Прошло некоторое время с тех пор, как Царев закончил чтение текста. Он несколько раз оглянулся кругом, чтобы определить для себя, нет ли каких изменений в обстановке. Все было по-прежнему. Восемь молчаливых и печальных в своем облике изображений все также мрачно глядели со своих сторон на Царева, придавая обстановке некую тайну и намек, который пытался понять чтец зашифрованного текста. Царев обернулся к книге, положил руку, облаченную белой перчаткой, на изображение Дьявола и вновь принялся читать текст. Рядом с книгой лежал пистолет. Царев освободил руки от холодного предмета и весь вник в чтение. Руперт молчаливо наблюдал за безумием Царева, размышляя над тем, как ему поступить, ведь его руки были скованы наручниками. В том, что Царев не просто фанат, а безумец, Руперт понял. Он не знал, как ему освободится и выпутаться из этой опасной для него ситуации. «Не станет же Царев стрелять в меня здесь, в библиотеке, где на каждом этаже присутствует охрана». Слышимость здесь превосходная. Теперь у Руперта было название галлюциногена, за которым он так долго шел. Теперь дед Ямеса может получить название, и быть может, это поможет мальчику излечиться от коварного недуга.

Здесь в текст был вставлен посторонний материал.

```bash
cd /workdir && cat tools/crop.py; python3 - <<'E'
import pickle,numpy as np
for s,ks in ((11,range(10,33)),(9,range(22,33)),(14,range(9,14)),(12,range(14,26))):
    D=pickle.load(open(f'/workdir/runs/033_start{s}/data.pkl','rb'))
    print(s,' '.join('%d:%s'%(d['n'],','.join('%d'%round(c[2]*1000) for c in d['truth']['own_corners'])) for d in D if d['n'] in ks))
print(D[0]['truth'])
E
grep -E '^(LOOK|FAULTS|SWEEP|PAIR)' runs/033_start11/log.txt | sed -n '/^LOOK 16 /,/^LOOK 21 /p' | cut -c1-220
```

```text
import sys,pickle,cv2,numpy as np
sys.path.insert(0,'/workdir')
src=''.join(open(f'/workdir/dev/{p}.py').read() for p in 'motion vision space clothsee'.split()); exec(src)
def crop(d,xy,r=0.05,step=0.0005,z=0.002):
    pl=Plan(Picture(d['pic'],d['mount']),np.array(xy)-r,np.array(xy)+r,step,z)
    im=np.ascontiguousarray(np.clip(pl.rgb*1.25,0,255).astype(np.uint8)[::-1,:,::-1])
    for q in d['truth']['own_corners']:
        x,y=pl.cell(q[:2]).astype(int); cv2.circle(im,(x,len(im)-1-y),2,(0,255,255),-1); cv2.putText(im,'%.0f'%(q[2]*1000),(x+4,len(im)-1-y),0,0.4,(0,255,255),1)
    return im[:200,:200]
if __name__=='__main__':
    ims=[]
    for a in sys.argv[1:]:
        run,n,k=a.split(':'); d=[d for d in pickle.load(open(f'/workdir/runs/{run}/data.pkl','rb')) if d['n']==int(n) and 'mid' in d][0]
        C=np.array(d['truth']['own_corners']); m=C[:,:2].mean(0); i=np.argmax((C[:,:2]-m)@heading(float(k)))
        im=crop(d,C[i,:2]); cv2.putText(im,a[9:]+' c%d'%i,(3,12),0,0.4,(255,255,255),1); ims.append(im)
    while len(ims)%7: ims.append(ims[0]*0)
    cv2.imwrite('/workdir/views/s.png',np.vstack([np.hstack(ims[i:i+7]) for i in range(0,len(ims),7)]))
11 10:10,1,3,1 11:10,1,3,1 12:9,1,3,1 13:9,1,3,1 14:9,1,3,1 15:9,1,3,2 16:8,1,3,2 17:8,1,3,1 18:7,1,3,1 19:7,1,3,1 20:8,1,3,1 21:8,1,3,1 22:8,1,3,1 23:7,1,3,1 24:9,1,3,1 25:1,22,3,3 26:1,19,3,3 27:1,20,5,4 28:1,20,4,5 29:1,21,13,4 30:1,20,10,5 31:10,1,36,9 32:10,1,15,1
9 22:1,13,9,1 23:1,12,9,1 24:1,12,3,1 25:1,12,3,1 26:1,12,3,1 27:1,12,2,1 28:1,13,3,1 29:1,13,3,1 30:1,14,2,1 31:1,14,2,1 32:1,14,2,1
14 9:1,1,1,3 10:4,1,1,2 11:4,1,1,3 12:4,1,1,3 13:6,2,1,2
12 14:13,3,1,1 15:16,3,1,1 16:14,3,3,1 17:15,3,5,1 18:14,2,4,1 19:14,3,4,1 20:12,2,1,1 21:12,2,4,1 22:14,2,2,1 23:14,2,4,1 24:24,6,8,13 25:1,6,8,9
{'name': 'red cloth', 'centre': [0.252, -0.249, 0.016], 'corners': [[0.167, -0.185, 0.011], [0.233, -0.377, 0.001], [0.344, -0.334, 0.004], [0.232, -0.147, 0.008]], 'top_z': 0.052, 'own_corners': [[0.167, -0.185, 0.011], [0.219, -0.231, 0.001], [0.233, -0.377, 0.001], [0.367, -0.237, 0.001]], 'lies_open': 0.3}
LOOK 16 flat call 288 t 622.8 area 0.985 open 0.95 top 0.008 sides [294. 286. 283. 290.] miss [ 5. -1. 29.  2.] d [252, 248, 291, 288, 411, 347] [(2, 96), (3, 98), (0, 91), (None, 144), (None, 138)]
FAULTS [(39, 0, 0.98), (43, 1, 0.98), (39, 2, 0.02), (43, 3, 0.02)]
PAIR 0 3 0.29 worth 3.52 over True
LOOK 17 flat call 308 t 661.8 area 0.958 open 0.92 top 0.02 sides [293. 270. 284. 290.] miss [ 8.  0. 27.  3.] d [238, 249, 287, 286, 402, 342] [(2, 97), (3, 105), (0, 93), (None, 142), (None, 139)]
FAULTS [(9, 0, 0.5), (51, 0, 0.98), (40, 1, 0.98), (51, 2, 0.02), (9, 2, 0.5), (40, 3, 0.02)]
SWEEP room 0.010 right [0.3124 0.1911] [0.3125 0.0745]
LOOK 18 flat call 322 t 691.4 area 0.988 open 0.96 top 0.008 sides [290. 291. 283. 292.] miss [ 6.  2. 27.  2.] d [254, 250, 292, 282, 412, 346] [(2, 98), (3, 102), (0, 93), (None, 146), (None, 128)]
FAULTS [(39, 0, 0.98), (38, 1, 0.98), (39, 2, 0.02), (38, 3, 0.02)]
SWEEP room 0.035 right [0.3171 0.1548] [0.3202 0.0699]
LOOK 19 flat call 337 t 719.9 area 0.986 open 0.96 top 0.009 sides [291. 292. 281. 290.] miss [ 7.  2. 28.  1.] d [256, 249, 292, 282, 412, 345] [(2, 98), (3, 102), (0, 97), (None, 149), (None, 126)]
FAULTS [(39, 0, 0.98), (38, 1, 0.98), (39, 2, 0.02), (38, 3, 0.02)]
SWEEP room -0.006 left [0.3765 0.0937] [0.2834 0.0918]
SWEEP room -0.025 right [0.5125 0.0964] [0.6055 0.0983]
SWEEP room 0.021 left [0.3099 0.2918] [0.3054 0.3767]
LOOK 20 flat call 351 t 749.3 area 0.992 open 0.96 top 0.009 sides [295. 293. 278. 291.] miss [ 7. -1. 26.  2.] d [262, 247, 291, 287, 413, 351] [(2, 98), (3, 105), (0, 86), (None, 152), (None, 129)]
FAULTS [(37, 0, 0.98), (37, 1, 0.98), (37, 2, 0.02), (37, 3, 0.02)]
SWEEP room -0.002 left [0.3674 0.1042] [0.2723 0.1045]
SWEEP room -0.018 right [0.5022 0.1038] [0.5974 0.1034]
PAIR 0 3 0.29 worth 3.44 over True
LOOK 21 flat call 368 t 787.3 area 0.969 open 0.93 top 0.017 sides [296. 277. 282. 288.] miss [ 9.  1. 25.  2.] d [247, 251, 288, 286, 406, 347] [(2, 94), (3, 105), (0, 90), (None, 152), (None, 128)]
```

Раздумья Руперта были прерваны неожиданными громкими словами Царева. Руперту показалось, что тот закончил чтение текста, и некоторое время прислушивался, словно охотник на охоте. Царев вновь повторил фразу на латыни: unitatem carnis et spiritus. На этот раз его голос несколько был возбужден и огорчен, чем первый раз — столь мрачен и подавлен. Руперту даже показалось, что Царев немного задыхается от безумного волнения и возбуждения. Наконец, он услышал знакомую речь, но эти слова звучали куда более зловеще: «не может этого быть». Он словно выжимал эти слова из своего утомленного мозга. Руперту даже показалось, что Царев что-то испытывал или видел то, чего не было в комнате. Его отрешенный, стеклянный и мертвецкий взгляд был направлен куда-то сквозь стены.
Тело Царева опустилось на колени, голова повисла на груди, руки свисали до пола. Он осел и замолк. Руперт окликнул его, но тот не подавал признаков жизни. Тогда Руперт понял, что второго шанса освободиться у него не будет, и он попробовал привстать настолько, насколько возможно для перемещения (ведь он был скован наручниками за спиной и прикреплен ими к спинке стула).
Не прополз он и метра, как вдруг почувствовал впереди шевеление. Это был Царев. Он приподнял голову, но не спешил подниматься. Оглядев внимательно по сторонам, он остановил свой безумный и, вместе с этим, удивленный взгляд на Руперте, сидящем на стуле. Казалось, что он вновь ожил, пришел в себя. Но, что-то изменилось в нем, что-то не уловимое, мелькало в его взгляде.
— Ты кто? — спросил Царев.
— Ты что, не узнаешь меня? — спросил вопросом на вопрос Руперт. Он начал подозревать Царева в какой-то игре или безумстве, которую тот устроил.
— Перестань играть со мной. Почему ты так странно одет? Ты один из них? — спросил Царев.
— Я не понимаю. О ком…
— Ты не похож на них. Ты не надзиратель, — Царев огляделся вокруг повнимательнее, словно был здесь в первый раз. — Это не тюрьма. Кто ты, мать твою? Какой-то цереушник или палач?